Croix contre bâton de pèlerin

Il faut attendre 1996 et 1997, avec les sorties respectives de la Nintendo 64 et de la manette DualShock de la PlayStation, pour assister à un chamboulement. Si les deux consoles marquent un cap technologique, leurs manettes ne sont pas en reste. La croix directionnelle est ici concurrencée par l’arrivée en fanfare du stick analogique, un joystick riquiqui. Son intérêt, c’est d’autoriser des déplacements au millimètre et surtout en diagonale, avec une aisance interdite à la croix directionnelle. C’est le premier grand débat sur les manettes : d’un côté, ceux qui portent leur croix avec une fidélité à toute épreuve ; de l’autre, les réformateurs qui prennent leur bâton de pèlerin pour faire l’apologie du stick. Mieux, ces deux manettes présentent des gâchettes, côté face ou sur la tranche. Ainsi, les pouces se retrouvent quelque peu déchargés de la responsabilité unique d’imprimer des actions à la machine.

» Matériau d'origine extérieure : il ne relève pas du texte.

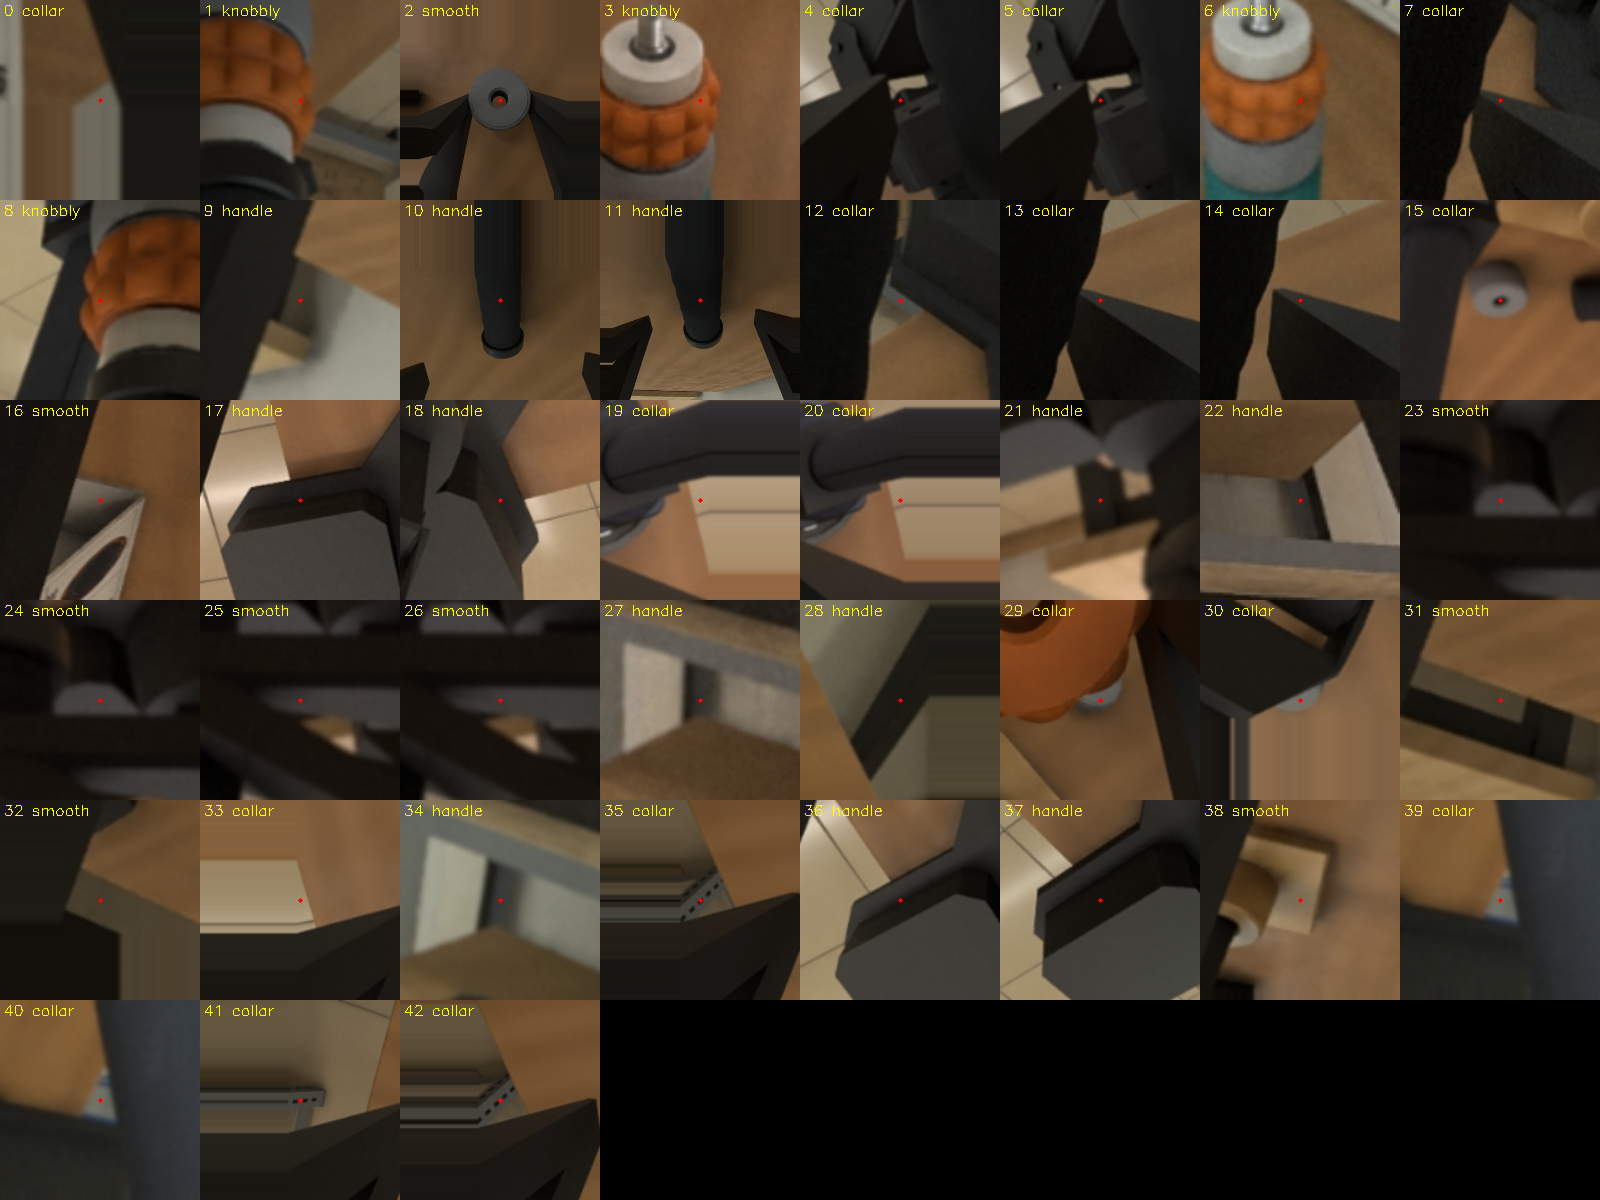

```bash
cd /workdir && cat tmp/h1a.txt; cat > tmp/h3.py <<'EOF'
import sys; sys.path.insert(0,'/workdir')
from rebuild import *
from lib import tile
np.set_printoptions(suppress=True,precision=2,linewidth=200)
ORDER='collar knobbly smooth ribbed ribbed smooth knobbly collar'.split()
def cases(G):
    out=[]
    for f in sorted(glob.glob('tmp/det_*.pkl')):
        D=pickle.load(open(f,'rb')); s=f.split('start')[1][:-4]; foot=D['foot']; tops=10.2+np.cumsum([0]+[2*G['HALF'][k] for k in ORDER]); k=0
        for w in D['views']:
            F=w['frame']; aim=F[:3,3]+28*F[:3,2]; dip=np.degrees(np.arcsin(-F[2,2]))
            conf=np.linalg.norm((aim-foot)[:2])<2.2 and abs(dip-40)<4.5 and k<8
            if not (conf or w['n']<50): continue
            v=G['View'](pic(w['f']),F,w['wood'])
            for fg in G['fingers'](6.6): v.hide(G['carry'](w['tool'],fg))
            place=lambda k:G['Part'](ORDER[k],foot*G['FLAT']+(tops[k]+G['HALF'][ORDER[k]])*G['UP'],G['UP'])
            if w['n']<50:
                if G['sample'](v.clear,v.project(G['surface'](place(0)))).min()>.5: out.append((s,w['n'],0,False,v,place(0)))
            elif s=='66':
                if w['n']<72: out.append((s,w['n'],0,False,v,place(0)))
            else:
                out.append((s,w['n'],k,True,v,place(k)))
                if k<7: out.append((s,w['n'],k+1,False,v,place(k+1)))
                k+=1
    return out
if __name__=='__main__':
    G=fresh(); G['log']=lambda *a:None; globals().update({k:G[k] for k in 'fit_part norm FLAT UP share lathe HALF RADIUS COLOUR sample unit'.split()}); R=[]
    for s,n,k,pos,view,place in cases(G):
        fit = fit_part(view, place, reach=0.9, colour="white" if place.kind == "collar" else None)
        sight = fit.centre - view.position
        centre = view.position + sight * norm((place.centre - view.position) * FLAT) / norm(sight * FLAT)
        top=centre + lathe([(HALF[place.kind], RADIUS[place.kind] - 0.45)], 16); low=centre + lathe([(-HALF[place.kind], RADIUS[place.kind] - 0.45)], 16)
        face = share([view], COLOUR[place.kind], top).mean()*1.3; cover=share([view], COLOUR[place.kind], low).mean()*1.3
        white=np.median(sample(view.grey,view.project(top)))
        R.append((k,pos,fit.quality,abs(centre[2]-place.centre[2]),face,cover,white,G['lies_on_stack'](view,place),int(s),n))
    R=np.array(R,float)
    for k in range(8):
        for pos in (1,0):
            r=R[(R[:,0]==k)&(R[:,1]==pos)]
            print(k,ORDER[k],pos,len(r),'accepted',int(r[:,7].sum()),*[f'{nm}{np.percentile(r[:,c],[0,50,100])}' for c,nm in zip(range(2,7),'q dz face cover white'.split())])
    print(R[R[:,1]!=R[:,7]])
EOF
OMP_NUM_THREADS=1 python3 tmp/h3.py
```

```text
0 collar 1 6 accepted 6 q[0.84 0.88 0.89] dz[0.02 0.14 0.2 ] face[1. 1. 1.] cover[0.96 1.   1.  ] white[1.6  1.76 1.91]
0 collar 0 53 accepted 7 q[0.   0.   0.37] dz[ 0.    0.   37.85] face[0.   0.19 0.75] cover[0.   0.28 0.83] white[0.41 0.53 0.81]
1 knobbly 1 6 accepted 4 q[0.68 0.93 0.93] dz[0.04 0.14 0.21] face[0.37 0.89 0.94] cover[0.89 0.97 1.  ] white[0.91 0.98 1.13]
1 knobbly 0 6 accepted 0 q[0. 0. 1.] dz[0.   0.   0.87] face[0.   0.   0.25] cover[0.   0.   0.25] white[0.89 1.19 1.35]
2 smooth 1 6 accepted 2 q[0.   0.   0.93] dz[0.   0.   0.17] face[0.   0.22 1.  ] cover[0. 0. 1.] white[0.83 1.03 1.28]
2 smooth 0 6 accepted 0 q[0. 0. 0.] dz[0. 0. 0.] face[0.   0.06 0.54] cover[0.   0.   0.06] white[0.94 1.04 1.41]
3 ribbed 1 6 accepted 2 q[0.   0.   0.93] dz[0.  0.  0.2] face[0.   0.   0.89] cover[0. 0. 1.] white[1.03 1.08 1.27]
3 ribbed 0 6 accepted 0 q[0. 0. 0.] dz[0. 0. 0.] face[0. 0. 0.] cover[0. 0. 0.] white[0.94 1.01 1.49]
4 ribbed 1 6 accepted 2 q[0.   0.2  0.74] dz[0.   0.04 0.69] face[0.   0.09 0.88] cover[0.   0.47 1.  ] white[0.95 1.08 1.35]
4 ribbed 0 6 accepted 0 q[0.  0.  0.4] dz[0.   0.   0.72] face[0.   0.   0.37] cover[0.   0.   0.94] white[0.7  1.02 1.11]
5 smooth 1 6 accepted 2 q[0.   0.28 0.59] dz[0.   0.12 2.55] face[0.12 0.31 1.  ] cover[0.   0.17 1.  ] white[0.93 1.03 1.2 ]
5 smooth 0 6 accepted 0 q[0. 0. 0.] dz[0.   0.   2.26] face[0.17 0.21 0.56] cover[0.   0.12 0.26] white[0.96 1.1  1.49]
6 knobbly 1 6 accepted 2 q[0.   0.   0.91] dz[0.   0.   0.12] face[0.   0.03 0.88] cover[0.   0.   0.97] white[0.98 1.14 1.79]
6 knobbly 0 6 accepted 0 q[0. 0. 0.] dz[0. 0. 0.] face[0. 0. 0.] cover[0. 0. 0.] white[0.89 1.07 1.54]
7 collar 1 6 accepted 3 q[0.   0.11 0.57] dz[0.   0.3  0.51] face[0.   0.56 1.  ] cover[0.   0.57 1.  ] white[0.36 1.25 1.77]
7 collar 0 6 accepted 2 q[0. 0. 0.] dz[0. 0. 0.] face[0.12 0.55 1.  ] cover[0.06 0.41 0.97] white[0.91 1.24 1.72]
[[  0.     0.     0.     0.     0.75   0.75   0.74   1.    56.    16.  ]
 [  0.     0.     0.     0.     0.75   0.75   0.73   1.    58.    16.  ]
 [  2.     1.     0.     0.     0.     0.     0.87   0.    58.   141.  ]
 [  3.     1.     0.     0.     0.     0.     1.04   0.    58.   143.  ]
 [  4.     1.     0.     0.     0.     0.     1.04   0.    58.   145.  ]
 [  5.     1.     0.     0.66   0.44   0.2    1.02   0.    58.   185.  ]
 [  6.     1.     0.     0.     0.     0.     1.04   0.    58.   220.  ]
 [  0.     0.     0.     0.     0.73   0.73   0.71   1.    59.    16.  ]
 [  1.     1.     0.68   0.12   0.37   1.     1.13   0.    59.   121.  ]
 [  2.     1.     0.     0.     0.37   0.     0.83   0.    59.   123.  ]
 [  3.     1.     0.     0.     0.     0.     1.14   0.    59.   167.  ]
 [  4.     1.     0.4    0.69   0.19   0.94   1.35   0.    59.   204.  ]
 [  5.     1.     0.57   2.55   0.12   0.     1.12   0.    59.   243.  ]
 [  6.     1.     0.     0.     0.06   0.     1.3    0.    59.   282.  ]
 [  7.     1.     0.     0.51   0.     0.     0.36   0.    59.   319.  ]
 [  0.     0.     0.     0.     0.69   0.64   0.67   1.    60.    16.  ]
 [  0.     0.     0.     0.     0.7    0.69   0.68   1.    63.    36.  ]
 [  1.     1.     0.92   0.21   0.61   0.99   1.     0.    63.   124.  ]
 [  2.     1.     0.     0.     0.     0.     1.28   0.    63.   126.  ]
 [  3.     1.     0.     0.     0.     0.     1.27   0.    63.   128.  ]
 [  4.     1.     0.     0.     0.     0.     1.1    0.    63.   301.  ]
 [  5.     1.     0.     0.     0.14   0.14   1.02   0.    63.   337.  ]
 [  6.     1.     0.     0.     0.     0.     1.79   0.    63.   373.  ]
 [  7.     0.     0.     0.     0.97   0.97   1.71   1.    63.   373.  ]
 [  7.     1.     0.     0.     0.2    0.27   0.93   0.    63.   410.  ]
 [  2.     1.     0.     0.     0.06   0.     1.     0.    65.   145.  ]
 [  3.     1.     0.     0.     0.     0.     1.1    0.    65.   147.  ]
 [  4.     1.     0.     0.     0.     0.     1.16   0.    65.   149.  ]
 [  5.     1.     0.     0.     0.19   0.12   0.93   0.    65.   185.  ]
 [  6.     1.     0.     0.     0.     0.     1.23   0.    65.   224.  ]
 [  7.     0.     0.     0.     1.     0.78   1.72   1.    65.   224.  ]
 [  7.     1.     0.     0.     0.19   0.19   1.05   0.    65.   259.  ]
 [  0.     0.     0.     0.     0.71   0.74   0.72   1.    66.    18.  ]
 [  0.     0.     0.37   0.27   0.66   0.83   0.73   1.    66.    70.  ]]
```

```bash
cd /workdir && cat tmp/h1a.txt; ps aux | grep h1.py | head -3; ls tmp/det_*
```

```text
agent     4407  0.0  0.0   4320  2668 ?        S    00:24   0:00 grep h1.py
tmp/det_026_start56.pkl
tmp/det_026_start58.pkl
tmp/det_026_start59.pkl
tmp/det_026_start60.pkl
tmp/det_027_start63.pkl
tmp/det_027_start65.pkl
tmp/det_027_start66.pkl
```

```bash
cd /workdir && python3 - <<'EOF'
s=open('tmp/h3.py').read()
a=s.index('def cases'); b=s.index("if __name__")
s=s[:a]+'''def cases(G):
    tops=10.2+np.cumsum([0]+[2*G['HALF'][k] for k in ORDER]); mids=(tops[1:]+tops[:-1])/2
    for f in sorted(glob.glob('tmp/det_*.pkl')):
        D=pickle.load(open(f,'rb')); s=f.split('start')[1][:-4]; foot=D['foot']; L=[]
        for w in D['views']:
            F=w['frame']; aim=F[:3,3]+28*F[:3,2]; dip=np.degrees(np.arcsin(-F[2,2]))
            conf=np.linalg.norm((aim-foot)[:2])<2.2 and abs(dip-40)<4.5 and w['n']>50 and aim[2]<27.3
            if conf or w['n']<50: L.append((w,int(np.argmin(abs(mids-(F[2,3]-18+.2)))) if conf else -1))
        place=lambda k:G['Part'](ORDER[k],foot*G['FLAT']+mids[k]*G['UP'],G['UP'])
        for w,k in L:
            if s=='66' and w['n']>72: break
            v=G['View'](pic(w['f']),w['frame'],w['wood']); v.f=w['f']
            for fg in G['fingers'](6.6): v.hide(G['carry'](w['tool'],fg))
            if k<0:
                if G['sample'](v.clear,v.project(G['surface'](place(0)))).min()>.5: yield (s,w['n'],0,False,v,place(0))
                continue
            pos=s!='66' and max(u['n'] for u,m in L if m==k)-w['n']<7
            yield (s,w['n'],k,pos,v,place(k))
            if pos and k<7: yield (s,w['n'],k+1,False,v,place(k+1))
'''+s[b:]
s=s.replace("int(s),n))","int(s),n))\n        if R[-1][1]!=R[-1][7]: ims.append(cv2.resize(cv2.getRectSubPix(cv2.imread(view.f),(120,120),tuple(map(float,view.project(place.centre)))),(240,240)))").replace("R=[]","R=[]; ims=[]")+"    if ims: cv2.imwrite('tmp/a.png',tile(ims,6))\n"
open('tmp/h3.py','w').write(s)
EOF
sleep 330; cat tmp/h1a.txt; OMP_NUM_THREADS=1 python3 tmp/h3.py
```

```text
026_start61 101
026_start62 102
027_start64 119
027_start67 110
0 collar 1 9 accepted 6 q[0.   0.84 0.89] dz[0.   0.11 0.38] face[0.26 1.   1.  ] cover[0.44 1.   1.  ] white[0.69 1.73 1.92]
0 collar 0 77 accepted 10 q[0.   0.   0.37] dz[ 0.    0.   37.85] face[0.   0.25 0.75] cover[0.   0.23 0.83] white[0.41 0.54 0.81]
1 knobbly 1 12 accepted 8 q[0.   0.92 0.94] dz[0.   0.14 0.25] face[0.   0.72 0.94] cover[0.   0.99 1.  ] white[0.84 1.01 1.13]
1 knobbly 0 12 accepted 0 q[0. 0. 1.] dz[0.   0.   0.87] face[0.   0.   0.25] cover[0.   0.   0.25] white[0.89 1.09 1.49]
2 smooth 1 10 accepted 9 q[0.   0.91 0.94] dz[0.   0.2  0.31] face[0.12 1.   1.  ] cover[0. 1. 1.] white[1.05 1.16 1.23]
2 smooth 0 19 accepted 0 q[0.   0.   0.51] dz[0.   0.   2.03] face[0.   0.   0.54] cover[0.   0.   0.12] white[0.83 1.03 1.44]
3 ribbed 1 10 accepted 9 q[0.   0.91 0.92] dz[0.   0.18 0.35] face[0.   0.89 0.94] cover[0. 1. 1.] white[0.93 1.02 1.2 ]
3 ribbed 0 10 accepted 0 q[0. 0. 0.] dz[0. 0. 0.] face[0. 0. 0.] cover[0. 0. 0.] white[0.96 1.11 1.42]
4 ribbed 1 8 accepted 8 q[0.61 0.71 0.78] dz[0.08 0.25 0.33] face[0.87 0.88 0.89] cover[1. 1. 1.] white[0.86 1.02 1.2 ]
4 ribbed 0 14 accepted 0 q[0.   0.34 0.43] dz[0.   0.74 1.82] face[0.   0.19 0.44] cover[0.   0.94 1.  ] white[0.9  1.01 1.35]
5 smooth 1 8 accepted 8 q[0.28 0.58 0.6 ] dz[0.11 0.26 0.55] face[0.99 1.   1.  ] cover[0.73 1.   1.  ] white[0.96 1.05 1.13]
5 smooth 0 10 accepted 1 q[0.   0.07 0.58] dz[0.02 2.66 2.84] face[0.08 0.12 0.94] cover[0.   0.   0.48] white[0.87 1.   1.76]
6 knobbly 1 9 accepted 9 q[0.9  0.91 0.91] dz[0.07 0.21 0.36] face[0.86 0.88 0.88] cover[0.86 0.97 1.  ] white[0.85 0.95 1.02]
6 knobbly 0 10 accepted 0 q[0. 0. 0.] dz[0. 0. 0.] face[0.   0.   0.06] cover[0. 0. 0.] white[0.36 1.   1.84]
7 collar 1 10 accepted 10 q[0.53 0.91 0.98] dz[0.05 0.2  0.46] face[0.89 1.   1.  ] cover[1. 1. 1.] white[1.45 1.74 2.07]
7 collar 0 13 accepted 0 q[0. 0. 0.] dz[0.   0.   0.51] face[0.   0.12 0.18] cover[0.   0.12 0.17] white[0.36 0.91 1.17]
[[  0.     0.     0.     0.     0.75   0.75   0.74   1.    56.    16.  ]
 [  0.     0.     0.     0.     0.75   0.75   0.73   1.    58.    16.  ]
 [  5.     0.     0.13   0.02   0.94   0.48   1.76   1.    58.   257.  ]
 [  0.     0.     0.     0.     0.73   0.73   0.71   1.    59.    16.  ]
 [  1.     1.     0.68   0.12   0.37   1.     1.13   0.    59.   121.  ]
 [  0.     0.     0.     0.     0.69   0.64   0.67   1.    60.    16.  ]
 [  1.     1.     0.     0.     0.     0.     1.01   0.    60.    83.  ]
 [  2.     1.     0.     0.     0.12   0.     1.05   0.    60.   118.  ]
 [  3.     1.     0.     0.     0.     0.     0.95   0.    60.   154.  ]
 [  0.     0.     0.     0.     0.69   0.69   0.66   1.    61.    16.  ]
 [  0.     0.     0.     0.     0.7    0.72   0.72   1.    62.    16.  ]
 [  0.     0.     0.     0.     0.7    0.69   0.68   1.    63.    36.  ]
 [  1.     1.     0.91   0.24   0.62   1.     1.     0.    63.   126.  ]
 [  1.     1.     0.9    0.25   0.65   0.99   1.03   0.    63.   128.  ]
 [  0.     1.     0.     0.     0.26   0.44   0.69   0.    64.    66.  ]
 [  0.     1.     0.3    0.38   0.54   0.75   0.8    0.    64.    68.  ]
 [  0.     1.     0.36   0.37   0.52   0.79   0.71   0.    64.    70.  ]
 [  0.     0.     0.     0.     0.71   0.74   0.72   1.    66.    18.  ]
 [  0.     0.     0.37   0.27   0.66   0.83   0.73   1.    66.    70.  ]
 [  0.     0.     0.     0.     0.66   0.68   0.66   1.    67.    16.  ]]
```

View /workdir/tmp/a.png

Mais c’est le principe de la gâchette (que l’on retrouvait déjà sur le joystick mais uniquement dans sa fonction première : tirer) qui va faire entrer le système des contrôleurs dans une autre dimension : celle des combinaisons contextuelles. Prenons l’exemple d’Ocarina of Time, l’épisode de la saga Zelda sur Nintendo 64 sorti en 1998. Il tire profit de ces nouveaux systèmes de dialogue entre le joueur et la machine. On y suit le personnage de Link, toujours en quête de paix et de la princesse Zelda. La caméra se trouve dans son dos pour profiter au mieux de superbes environnements – que l’on parcourt grâce au stick. Cette disposition de caméra en retrait n’est pas des plus pratique pour affronter les ennemis. Et voilà qu’entrent en jeu les gâchettes, permettant de verrouiller une cible dans son champ de vision. La caméra s’approche et ne quitte plus l’adversaire. Et puisque l’on est passé en mode combat, les boutons qui servaient à la promenade la minute d’avant, déclenchent désormais des gestes offensifs ou défensifs.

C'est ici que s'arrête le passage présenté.